But it was not just their depiction on canvas that sparked a new fashion among an intellectual elite. Off canvas these women also establised new liberties for women that some twenty years later were still only just being taken up by a wider female population. They pioneered new kinds of dresses, with sleeves either sewn on at the shoulder, rather than below it, or puffed and loose. While the rest of the female Victorian populace had to go about with their arms pinned to their bodies in tight, unmoving sheaths, the Pre-Raphaelite women could move their arms freely, to paint or pose or simply be comfortable. The Pre-Raphaelite girls also did away with the huge, bell-shaped crinoline skirts, held out by hoops and cages strapped on to the female undercarriage. They dispensed with tight corsets that pinched waists into hourglasses, as well as the bonnets and intricate hairstyles that added layer upon layer to a lady’s daily toilette.

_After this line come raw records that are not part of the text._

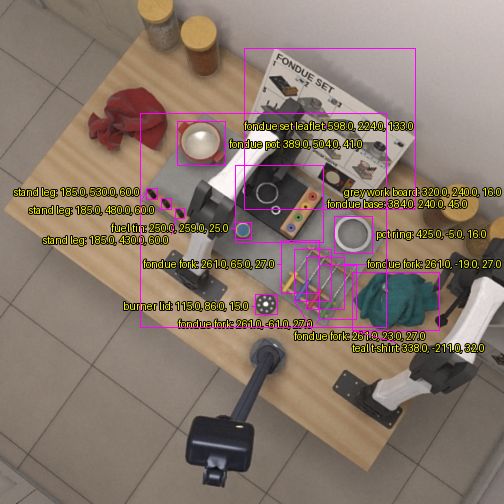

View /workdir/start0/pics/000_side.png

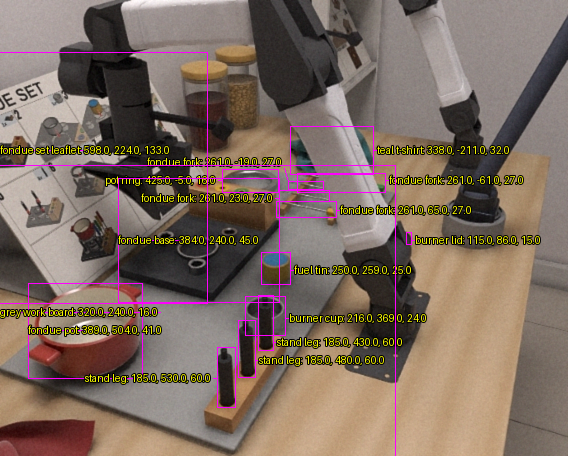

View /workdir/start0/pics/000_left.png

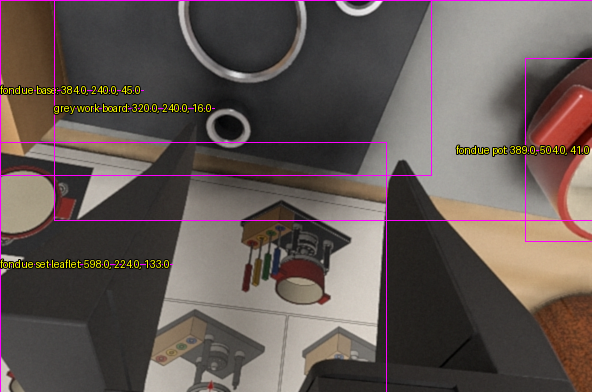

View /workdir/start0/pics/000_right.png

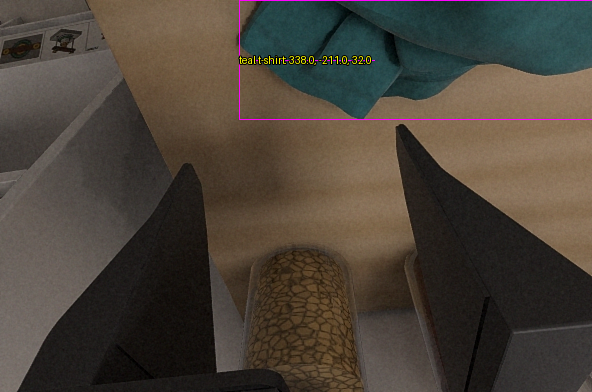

Their ‘Aesthetic’ dress, as it became known, was more than just a fashion; it was a statement. In seeking comfort for women it also spoke of a desire for liberation that went beyond physical ease. It was also a statement about female creative expression, which in itself was aligned to broader feminist issues. The original Pre-Raphaelite sisterhood lived unconventionally with artists, worked at their own artistic projects and became famous in the process. Those women who were Aesthetic dress in their wake tended to believe that women should have the right to a career and ultimately be enfranchised with the vote.
[…] And so Constance, with ‘her ugly dresses’, her schooling and her college friends, was already in some small degree a young woman going her own way. Moving away from the middle-class conventions of the past, where women were schooled by governesses at home, would dress in a particular manner and be chaperoned, Constance was already modern.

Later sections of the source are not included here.